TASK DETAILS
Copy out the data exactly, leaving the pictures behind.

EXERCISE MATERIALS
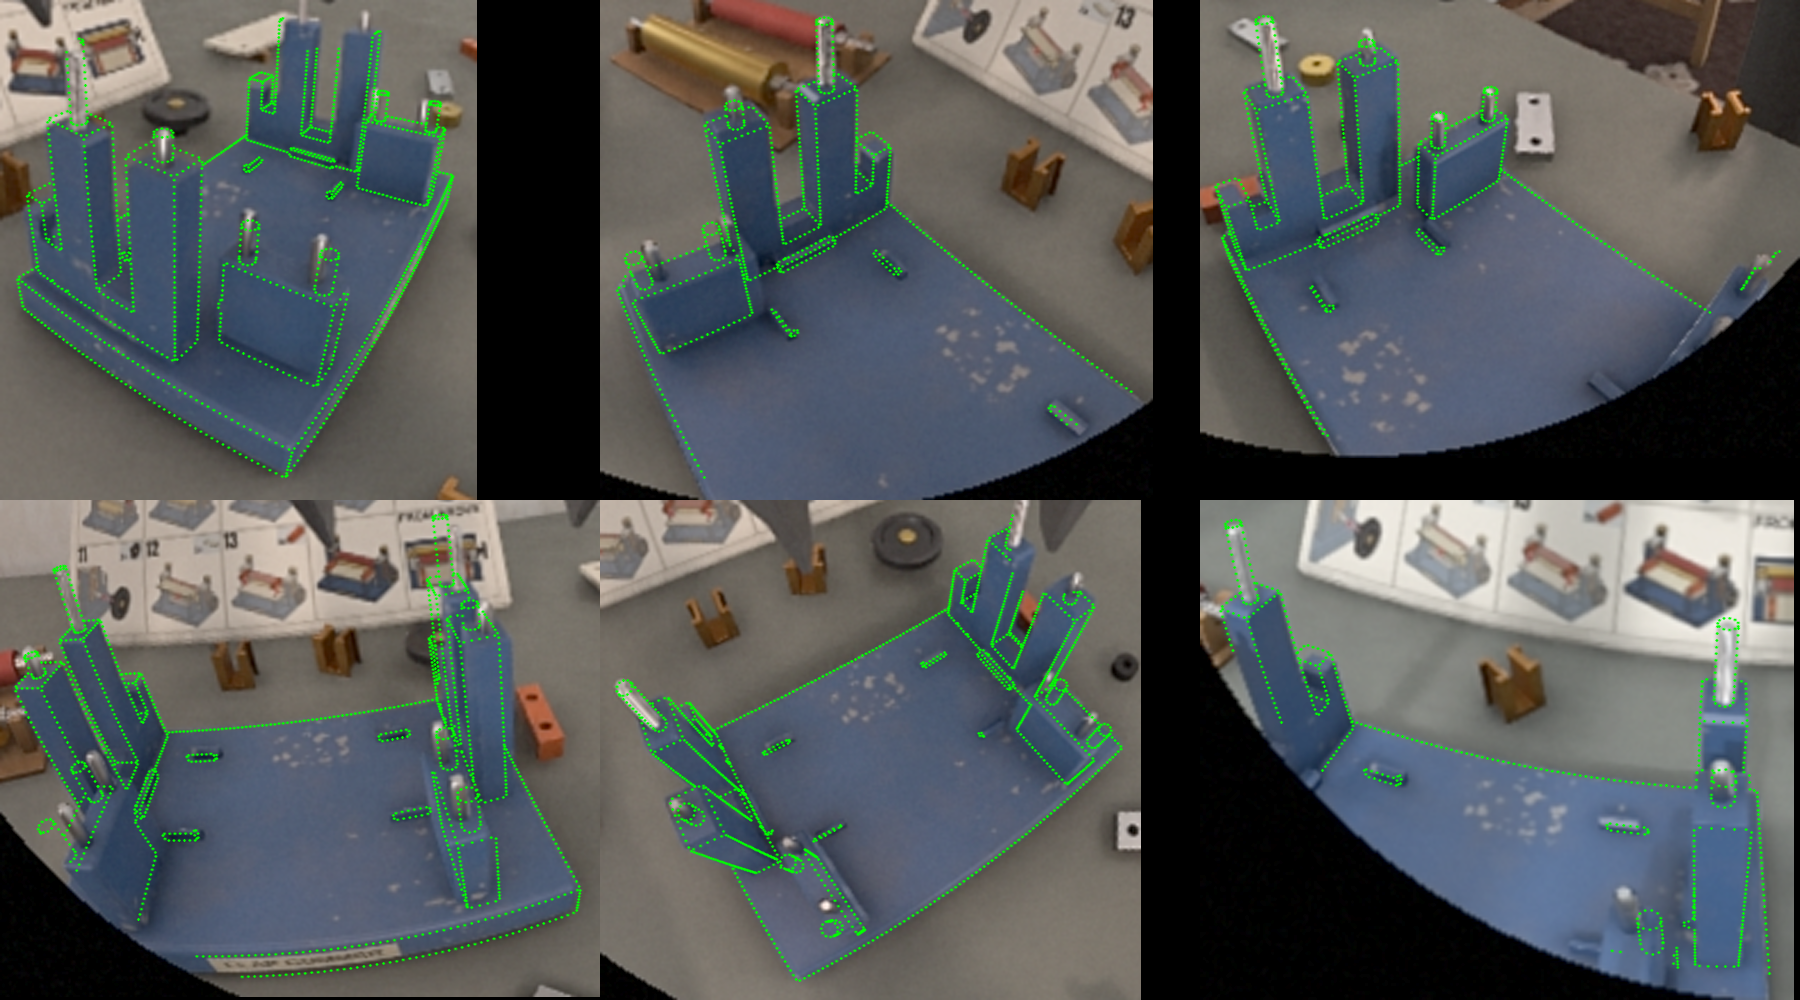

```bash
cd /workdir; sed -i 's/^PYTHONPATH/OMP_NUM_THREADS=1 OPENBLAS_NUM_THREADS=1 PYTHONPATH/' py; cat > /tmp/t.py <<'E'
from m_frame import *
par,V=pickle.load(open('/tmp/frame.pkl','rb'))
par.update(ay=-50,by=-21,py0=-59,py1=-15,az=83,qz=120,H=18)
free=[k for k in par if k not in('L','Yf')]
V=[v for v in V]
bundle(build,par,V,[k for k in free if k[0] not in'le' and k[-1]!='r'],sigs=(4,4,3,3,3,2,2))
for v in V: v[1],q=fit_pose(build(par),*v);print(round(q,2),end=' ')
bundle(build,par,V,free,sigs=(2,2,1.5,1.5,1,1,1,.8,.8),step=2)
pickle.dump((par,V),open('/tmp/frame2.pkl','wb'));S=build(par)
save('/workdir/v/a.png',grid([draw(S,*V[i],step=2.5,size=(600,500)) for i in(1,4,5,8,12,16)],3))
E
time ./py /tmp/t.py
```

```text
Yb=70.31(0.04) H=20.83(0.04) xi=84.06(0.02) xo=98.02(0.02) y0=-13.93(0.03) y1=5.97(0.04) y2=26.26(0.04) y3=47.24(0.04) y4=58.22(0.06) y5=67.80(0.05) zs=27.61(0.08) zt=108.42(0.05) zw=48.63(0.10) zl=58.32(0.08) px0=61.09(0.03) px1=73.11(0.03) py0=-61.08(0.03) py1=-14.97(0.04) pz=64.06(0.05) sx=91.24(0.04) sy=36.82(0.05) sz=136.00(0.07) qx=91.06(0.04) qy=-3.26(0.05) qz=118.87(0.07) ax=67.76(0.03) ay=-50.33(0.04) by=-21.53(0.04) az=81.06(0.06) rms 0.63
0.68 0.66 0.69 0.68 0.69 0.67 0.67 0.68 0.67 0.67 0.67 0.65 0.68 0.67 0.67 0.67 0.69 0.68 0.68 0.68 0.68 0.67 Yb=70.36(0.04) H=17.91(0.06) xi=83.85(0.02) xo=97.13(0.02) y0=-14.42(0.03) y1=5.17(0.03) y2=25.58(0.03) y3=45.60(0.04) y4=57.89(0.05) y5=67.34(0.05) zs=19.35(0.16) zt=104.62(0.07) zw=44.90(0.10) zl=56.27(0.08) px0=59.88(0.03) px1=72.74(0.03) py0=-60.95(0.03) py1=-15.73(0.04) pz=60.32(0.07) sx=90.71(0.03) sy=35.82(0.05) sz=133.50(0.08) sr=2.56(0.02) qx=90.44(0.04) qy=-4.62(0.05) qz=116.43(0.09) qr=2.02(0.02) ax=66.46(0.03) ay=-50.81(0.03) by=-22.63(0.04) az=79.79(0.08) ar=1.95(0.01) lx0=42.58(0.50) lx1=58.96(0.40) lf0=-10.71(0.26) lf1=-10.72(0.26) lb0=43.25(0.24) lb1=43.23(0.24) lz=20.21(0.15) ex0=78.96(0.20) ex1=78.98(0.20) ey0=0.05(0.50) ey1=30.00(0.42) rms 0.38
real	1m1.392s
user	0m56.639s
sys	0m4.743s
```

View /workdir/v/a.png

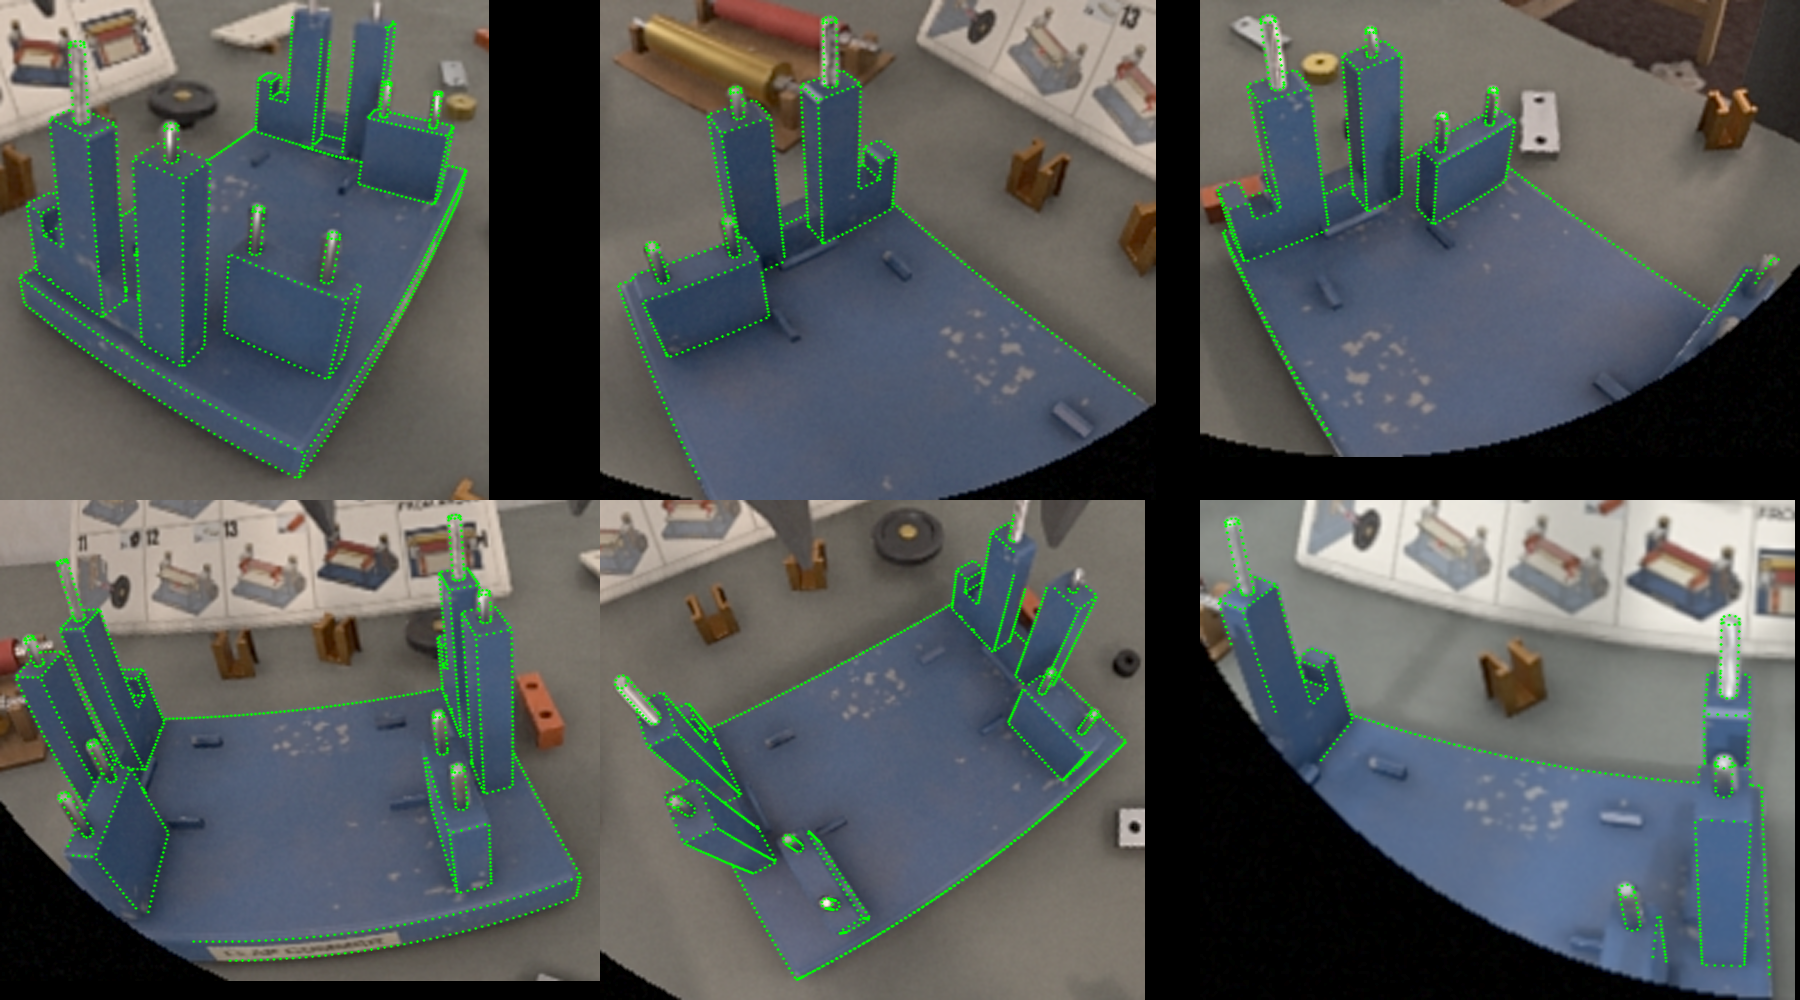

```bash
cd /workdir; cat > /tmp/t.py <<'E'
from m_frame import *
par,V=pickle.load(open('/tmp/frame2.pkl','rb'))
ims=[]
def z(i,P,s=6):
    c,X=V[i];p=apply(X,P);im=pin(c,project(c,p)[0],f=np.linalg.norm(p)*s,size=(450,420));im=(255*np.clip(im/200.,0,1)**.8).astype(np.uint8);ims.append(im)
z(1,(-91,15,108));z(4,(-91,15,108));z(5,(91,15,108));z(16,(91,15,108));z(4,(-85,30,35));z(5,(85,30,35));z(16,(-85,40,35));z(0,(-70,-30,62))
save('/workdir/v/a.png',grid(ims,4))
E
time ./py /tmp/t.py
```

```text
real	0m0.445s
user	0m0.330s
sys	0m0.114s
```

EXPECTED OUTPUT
```bash
cd /workdir; sed -i 's/^PYTHONPATH/OMP_NUM_THREADS=1 OPENBLAS_NUM_THREADS=1 PYTHONPATH/' py; cat > /tmp/t.py <<'E'
from m_frame import *
par,V=pickle.load(open('/tmp/frame.pkl','rb'))
par.update(ay=-50,by=-21,py0=-59,py1=-15,az=83,qz=120,H=18)
free=[k for k in par if k not in('L','Yf')]
V=[v for v in V]
bundle(build,par,V,[k for k in free if k[0] not in'le' and k[-1]!='r'],sigs=(4,4,3,3,3,2,2))
for v in V: v[1],q=fit_pose(build(par),*v);print(round(q,2),end=' ')
bundle(build,par,V,free,sigs=(2,2,1.5,1.5,1,1,1,.8,.8),step=2)
pickle.dump((par,V),open('/tmp/frame2.pkl','wb'));S=build(par)
save('/workdir/v/a.png',grid([draw(S,*V[i],step=2.5,size=(600,500)) for i in(1,4,5,8,12,16)],3))
E
time ./py /tmp/t.py
```

```text
Yb=70.31(0.04) H=20.83(0.04) xi=84.06(0.02) xo=98.02(0.02) y0=-13.93(0.03) y1=5.97(0.04) y2=26.26(0.04) y3=47.24(0.04) y4=58.22(0.06) y5=67.80(0.05) zs=27.61(0.08) zt=108.42(0.05) zw=48.63(0.10) zl=58.32(0.08) px0=61.09(0.03) px1=73.11(0.03) py0=-61.08(0.03) py1=-14.97(0.04) pz=64.06(0.05) sx=91.24(0.04) sy=36.82(0.05) sz=136.00(0.07) qx=91.06(0.04) qy=-3.26(0.05) qz=118.87(0.07) ax=67.76(0.03) ay=-50.33(0.04) by=-21.53(0.04) az=81.06(0.06) rms 0.63
0.68 0.66 0.69 0.68 0.69 0.67 0.67 0.68 0.67 0.67 0.67 0.65 0.68 0.67 0.67 0.67 0.69 0.68 0.68 0.68 0.68 0.67 Yb=70.36(0.04) H=17.91(0.06) xi=83.85(0.02) xo=97.13(0.02) y0=-14.42(0.03) y1=5.17(0.03) y2=25.58(0.03) y3=45.60(0.04) y4=57.89(0.05) y5=67.34(0.05) zs=19.35(0.16) zt=104.62(0.07) zw=44.90(0.10) zl=56.27(0.08) px0=59.88(0.03) px1=72.74(0.03) py0=-60.95(0.03) py1=-15.73(0.04) pz=60.32(0.07) sx=90.71(0.03) sy=35.82(0.05) sz=133.50(0.08) sr=2.56(0.02) qx=90.44(0.04) qy=-4.62(0.05) qz=116.43(0.09) qr=2.02(0.02) ax=66.46(0.03) ay=-50.81(0.03) by=-22.63(0.04) az=79.79(0.08) ar=1.95(0.01) lx0=42.58(0.50) lx1=58.96(0.40) lf0=-10.71(0.26) lf1=-10.72(0.26) lb0=43.25(0.24) lb1=43.23(0.24) lz=20.21(0.15) ex0=78.96(0.20) ex1=78.98(0.20) ey0=0.05(0.50) ey1=30.00(0.42) rms 0.38
real	1m1.392s
user	0m56.639s
sys	0m4.743s
```

View /workdir/v/a.png


```bash
cd /workdir; cat > /tmp/t.py <<'E'
from m_frame import *
par,V=pickle.load(open('/tmp/frame2.pkl','rb'))
ims=[]
def z(i,P,s=6):
    c,X=V[i];p=apply(X,P);im=pin(c,project(c,p)[0],f=np.linalg.norm(p)*s,size=(450,420));im=(255*np.clip(im/200.,0,1)**.8).astype(np.uint8);ims.append(im)
z(1,(-91,15,108));z(4,(-91,15,108));z(5,(91,15,108));z(16,(91,15,108));z(4,(-85,30,35));z(5,(85,30,35));z(16,(-85,40,35));z(0,(-70,-30,62))
save('/workdir/v/a.png',grid(ims,4))
E
time ./py /tmp/t.py
```

```text
real	0m0.445s
user	0m0.330s
sys	0m0.114s
```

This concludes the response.